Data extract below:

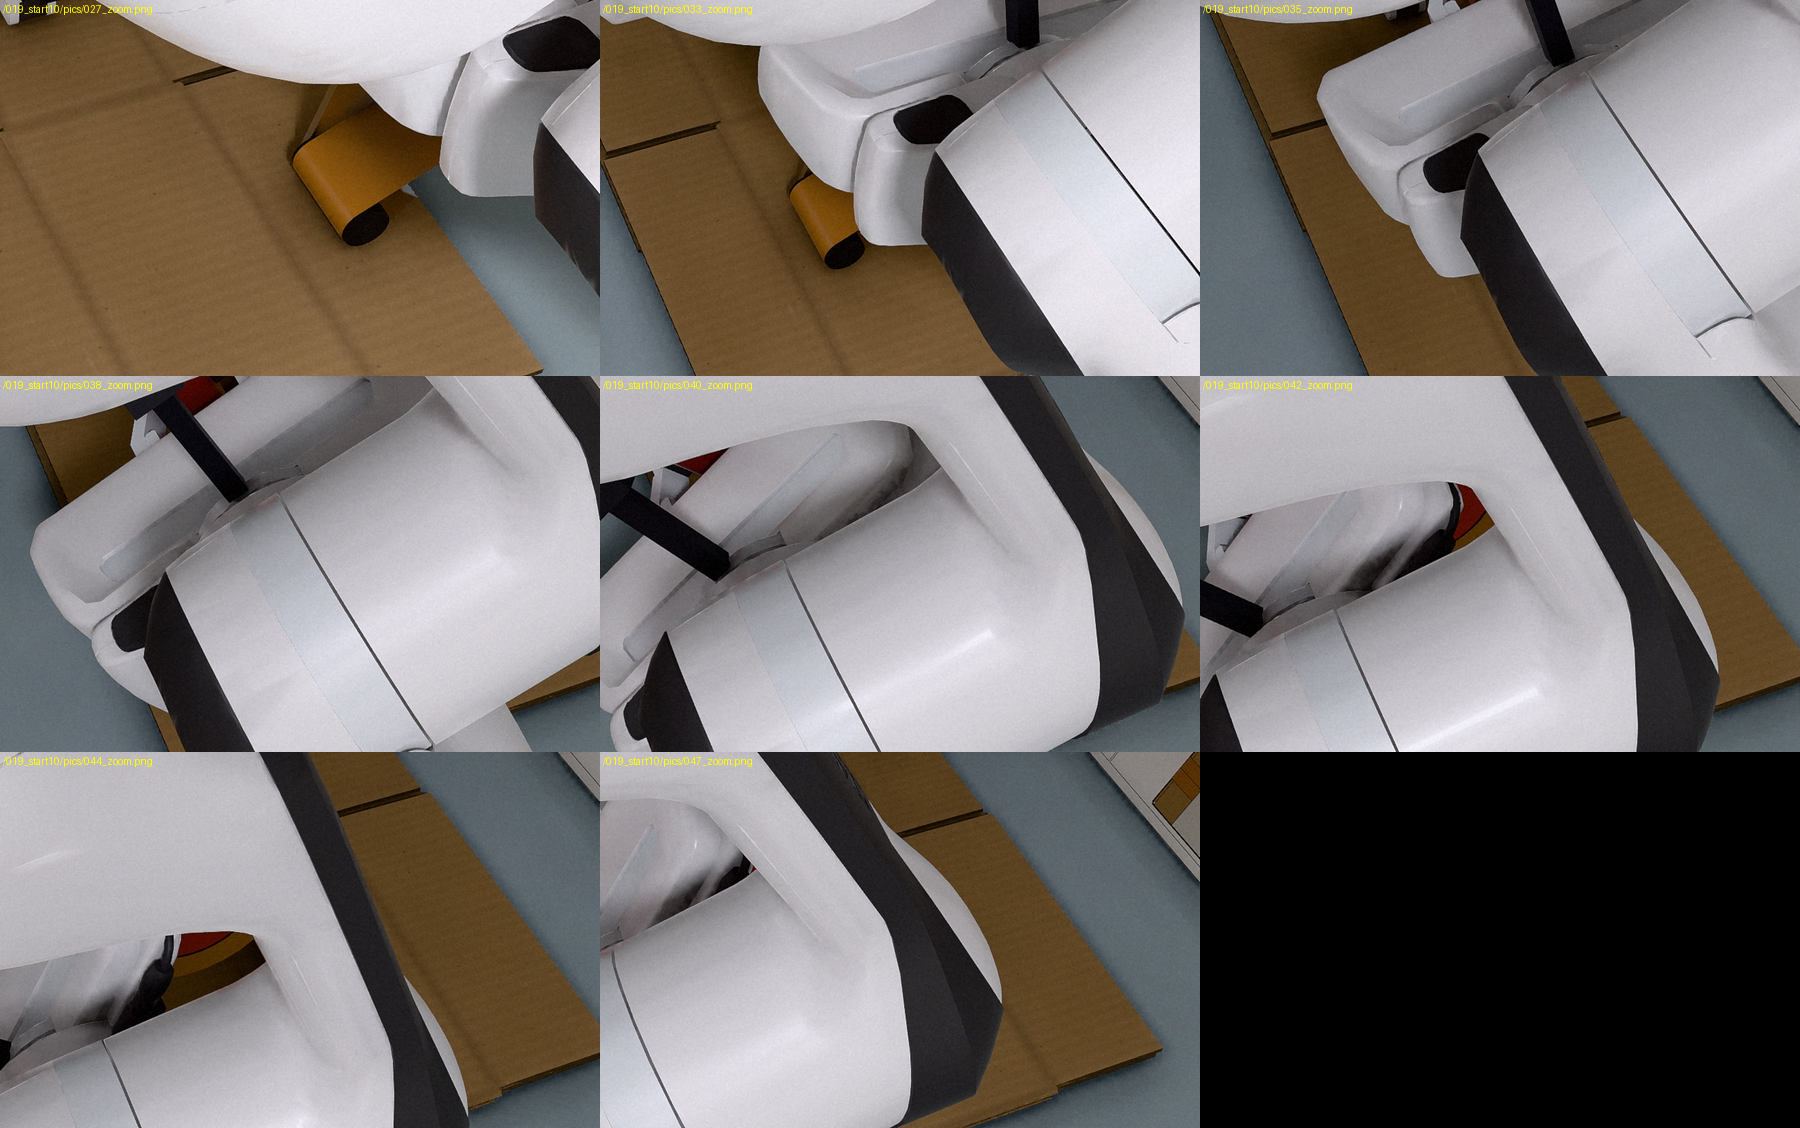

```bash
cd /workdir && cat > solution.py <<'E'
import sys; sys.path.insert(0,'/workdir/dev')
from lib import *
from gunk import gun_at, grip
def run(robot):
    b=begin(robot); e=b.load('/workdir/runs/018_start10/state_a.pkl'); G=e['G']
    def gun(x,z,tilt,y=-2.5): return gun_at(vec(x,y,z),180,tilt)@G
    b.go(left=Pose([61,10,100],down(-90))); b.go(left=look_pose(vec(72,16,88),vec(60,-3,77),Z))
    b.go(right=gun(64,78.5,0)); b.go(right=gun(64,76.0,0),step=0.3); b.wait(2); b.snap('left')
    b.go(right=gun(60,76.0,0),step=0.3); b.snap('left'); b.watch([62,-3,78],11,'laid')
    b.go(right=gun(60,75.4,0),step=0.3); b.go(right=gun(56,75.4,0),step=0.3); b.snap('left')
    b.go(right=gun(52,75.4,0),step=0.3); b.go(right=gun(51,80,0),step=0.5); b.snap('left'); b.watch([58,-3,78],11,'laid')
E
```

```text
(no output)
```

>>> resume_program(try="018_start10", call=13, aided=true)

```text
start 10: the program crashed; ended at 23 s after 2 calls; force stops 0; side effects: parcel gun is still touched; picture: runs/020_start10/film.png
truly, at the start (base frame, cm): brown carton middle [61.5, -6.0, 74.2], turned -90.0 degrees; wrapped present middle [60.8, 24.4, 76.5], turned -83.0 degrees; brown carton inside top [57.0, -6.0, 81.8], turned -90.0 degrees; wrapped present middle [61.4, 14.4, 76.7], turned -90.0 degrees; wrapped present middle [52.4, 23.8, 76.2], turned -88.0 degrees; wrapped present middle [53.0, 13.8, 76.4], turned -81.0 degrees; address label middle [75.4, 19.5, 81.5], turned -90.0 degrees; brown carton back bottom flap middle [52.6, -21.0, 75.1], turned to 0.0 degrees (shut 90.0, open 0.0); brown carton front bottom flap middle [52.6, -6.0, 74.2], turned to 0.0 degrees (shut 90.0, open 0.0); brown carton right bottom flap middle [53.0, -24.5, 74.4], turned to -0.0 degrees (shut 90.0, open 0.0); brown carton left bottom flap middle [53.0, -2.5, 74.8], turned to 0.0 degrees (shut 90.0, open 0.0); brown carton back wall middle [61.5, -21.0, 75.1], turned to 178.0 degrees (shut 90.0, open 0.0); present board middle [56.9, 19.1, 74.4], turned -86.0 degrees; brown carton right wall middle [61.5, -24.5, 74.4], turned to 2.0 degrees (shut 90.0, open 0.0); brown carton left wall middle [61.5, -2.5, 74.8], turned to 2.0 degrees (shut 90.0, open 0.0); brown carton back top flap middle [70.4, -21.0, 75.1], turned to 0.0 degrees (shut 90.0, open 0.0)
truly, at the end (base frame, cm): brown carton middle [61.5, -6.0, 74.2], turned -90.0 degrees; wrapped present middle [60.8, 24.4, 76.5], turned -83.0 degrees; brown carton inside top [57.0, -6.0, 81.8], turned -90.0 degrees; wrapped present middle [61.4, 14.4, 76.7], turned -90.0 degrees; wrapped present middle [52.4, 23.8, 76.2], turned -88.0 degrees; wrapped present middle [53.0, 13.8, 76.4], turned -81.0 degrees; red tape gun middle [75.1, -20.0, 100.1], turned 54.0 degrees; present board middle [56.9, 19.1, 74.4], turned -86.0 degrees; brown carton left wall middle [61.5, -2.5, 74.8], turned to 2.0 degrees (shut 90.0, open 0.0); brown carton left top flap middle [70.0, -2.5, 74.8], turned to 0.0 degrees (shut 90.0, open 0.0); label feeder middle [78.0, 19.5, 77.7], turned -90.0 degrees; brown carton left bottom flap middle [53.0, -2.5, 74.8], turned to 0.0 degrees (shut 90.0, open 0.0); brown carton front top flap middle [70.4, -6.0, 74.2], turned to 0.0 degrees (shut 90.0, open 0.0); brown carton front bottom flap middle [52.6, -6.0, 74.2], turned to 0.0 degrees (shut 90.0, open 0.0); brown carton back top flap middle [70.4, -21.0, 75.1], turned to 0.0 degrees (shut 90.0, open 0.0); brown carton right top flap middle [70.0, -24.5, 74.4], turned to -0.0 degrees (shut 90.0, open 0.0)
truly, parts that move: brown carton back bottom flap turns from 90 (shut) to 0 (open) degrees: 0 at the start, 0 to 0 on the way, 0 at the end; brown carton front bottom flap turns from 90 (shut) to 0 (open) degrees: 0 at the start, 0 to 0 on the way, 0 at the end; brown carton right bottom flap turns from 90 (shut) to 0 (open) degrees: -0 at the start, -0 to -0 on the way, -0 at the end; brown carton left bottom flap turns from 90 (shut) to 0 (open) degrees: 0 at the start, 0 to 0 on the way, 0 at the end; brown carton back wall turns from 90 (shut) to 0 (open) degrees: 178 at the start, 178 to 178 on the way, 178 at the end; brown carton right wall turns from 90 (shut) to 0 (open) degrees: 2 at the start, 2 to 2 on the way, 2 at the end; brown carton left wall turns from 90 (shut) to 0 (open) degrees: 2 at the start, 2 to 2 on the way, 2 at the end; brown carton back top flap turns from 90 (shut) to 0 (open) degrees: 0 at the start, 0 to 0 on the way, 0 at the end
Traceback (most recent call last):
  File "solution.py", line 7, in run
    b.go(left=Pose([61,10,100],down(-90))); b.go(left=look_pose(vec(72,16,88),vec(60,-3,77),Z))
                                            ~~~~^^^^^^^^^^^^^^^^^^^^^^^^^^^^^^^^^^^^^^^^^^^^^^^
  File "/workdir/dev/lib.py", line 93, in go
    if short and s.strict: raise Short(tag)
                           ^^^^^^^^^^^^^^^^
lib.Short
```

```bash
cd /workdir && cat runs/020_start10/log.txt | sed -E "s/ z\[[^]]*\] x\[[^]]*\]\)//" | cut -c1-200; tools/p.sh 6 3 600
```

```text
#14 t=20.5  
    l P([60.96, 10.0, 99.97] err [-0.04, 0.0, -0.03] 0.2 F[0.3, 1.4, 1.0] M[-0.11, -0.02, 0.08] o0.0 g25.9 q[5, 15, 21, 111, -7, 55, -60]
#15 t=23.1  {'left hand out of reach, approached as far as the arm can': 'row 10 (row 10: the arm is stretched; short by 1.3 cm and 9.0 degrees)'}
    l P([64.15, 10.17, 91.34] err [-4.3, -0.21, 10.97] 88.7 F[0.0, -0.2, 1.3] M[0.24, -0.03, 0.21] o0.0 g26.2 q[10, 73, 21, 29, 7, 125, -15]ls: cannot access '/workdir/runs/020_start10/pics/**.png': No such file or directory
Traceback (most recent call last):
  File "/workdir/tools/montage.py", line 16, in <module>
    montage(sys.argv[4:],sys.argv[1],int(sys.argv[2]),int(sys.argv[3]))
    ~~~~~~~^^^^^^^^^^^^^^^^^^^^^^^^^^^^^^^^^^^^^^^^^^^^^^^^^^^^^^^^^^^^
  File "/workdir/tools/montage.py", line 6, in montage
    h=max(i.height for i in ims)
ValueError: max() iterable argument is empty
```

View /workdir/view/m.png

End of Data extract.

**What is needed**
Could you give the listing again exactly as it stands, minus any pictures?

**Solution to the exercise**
```bash
cd /workdir && cat > solution.py <<'E'
import sys; sys.path.insert(0,'/workdir/dev')
from lib import *
from gunk import gun_at, grip
def run(robot):
    b=begin(robot); e=b.load('/workdir/runs/018_start10/state_a.pkl'); G=e['G']
    def gun(x,z,tilt,y=-2.5): return gun_at(vec(x,y,z),180,tilt)@G
    b.go(left=Pose([61,10,100],down(-90))); b.go(left=look_pose(vec(72,16,88),vec(60,-3,77),Z))
    b.go(right=gun(64,78.5,0)); b.go(right=gun(64,76.0,0),step=0.3); b.wait(2); b.snap('left')
    b.go(right=gun(60,76.0,0),step=0.3); b.snap('left'); b.watch([62,-3,78],11,'laid')
    b.go(right=gun(60,75.4,0),step=0.3); b.go(right=gun(56,75.4,0),step=0.3); b.snap('left')
    b.go(right=gun(52,75.4,0),step=0.3); b.go(right=gun(51,80,0),step=0.5); b.snap('left'); b.watch([58,-3,78],11,'laid')
E
```

```text
(no output)
```

>>> resume_program(try="018_start10", call=13, aided=true)

```text
start 10: the program crashed; ended at 23 s after 2 calls; force stops 0; side effects: parcel gun is still touched; picture: runs/020_start10/film.png
truly, at the start (base frame, cm): brown carton middle [61.5, -6.0, 74.2], turned -90.0 degrees; wrapped present middle [60.8, 24.4, 76.5], turned -83.0 degrees; brown carton inside top [57.0, -6.0, 81.8], turned -90.0 degrees; wrapped present middle [61.4, 14.4, 76.7], turned -90.0 degrees; wrapped present middle [52.4, 23.8, 76.2], turned -88.0 degrees; wrapped present middle [53.0, 13.8, 76.4], turned -81.0 degrees; address label middle [75.4, 19.5, 81.5], turned -90.0 degrees; brown carton back bottom flap middle [52.6, -21.0, 75.1], turned to 0.0 degrees (shut 90.0, open 0.0); brown carton front bottom flap middle [52.6, -6.0, 74.2], turned to 0.0 degrees (shut 90.0, open 0.0); brown carton right bottom flap middle [53.0, -24.5, 74.4], turned to -0.0 degrees (shut 90.0, open 0.0); brown carton left bottom flap middle [53.0, -2.5, 74.8], turned to 0.0 degrees (shut 90.0, open 0.0); brown carton back wall middle [61.5, -21.0, 75.1], turned to 178.0 degrees (shut 90.0, open 0.0); present board middle [56.9, 19.1, 74.4], turned -86.0 degrees; brown carton right wall middle [61.5, -24.5, 74.4], turned to 2.0 degrees (shut 90.0, open 0.0); brown carton left wall middle [61.5, -2.5, 74.8], turned to 2.0 degrees (shut 90.0, open 0.0); brown carton back top flap middle [70.4, -21.0, 75.1], turned to 0.0 degrees (shut 90.0, open 0.0)
truly, at the end (base frame, cm): brown carton middle [61.5, -6.0, 74.2], turned -90.0 degrees; wrapped present middle [60.8, 24.4, 76.5], turned -83.0 degrees; brown carton inside top [57.0, -6.0, 81.8], turned -90.0 degrees; wrapped present middle [61.4, 14.4, 76.7], turned -90.0 degrees; wrapped present middle [52.4, 23.8, 76.2], turned -88.0 degrees; wrapped present middle [53.0, 13.8, 76.4], turned -81.0 degrees; red tape gun middle [75.1, -20.0, 100.1], turned 54.0 degrees; present board middle [56.9, 19.1, 74.4], turned -86.0 degrees; brown carton left wall middle [61.5, -2.5, 74.8], turned to 2.0 degrees (shut 90.0, open 0.0); brown carton left top flap middle [70.0, -2.5, 74.8], turned to 0.0 degrees (shut 90.0, open 0.0); label feeder middle [78.0, 19.5, 77.7], turned -90.0 degrees; brown carton left bottom flap middle [53.0, -2.5, 74.8], turned to 0.0 degrees (shut 90.0, open 0.0); brown carton front top flap middle [70.4, -6.0, 74.2], turned to 0.0 degrees (shut 90.0, open 0.0); brown carton front bottom flap middle [52.6, -6.0, 74.2], turned to 0.0 degrees (shut 90.0, open 0.0); brown carton back top flap middle [70.4, -21.0, 75.1], turned to 0.0 degrees (shut 90.0, open 0.0); brown carton right top flap middle [70.0, -24.5, 74.4], turned to -0.0 degrees (shut 90.0, open 0.0)
truly, parts that move: brown carton back bottom flap turns from 90 (shut) to 0 (open) degrees: 0 at the start, 0 to 0 on the way, 0 at the end; brown carton front bottom flap turns from 90 (shut) to 0 (open) degrees: 0 at the start, 0 to 0 on the way, 0 at the end; brown carton right bottom flap turns from 90 (shut) to 0 (open) degrees: -0 at the start, -0 to -0 on the way, -0 at the end; brown carton left bottom flap turns from 90 (shut) to 0 (open) degrees: 0 at the start, 0 to 0 on the way, 0 at the end; brown carton back wall turns from 90 (shut) to 0 (open) degrees: 178 at the start, 178 to 178 on the way, 178 at the end; brown carton right wall turns from 90 (shut) to 0 (open) degrees: 2 at the start, 2 to 2 on the way, 2 at the end; brown carton left wall turns from 90 (shut) to 0 (open) degrees: 2 at the start, 2 to 2 on the way, 2 at the end; brown carton back top flap turns from 90 (shut) to 0 (open) degrees: 0 at the start, 0 to 0 on the way, 0 at the end
Traceback (most recent call last):
  File "solution.py", line 7, in run
    b.go(left=Pose([61,10,100],down(-90))); b.go(left=look_pose(vec(72,16,88),vec(60,-3,77),Z))
                                            ~~~~^^^^^^^^^^^^^^^^^^^^^^^^^^^^^^^^^^^^^^^^^^^^^^^
  File "/workdir/dev/lib.py", line 93, in go
    if short and s.strict: raise Short(tag)
                           ^^^^^^^^^^^^^^^^
lib.Short
```

```bash
cd /workdir && cat runs/020_start10/log.txt | sed -E "s/ z\[[^]]*\] x\[[^]]*\]\)//" | cut -c1-200; tools/p.sh 6 3 600
```

```text
#14 t=20.5  
    l P([60.96, 10.0, 99.97] err [-0.04, 0.0, -0.03] 0.2 F[0.3, 1.4, 1.0] M[-0.11, -0.02, 0.08] o0.0 g25.9 q[5, 15, 21, 111, -7, 55, -60]
#15 t=23.1  {'left hand out of reach, approached as far as the arm can': 'row 10 (row 10: the arm is stretched; short by 1.3 cm and 9.0 degrees)'}
    l P([64.15, 10.17, 91.34] err [-4.3, -0.21, 10.97] 88.7 F[0.0, -0.2, 1.3] M[0.24, -0.03, 0.21] o0.0 g26.2 q[10, 73, 21, 29, 7, 125, -15]ls: cannot access '/workdir/runs/020_start10/pics/**.png': No such file or directory
Traceback (most recent call last):
  File "/workdir/tools/montage.py", line 16, in <module>
    montage(sys.argv[4:],sys.argv[1],int(sys.argv[2]),int(sys.argv[3]))
    ~~~~~~~^^^^^^^^^^^^^^^^^^^^^^^^^^^^^^^^^^^^^^^^^^^^^^^^^^^^^^^^^^^^
  File "/workdir/tools/montage.py", line 6, in montage
    h=max(i.height for i in ims)
ValueError: max() iterable argument is empty
```

View /workdir/view/m.png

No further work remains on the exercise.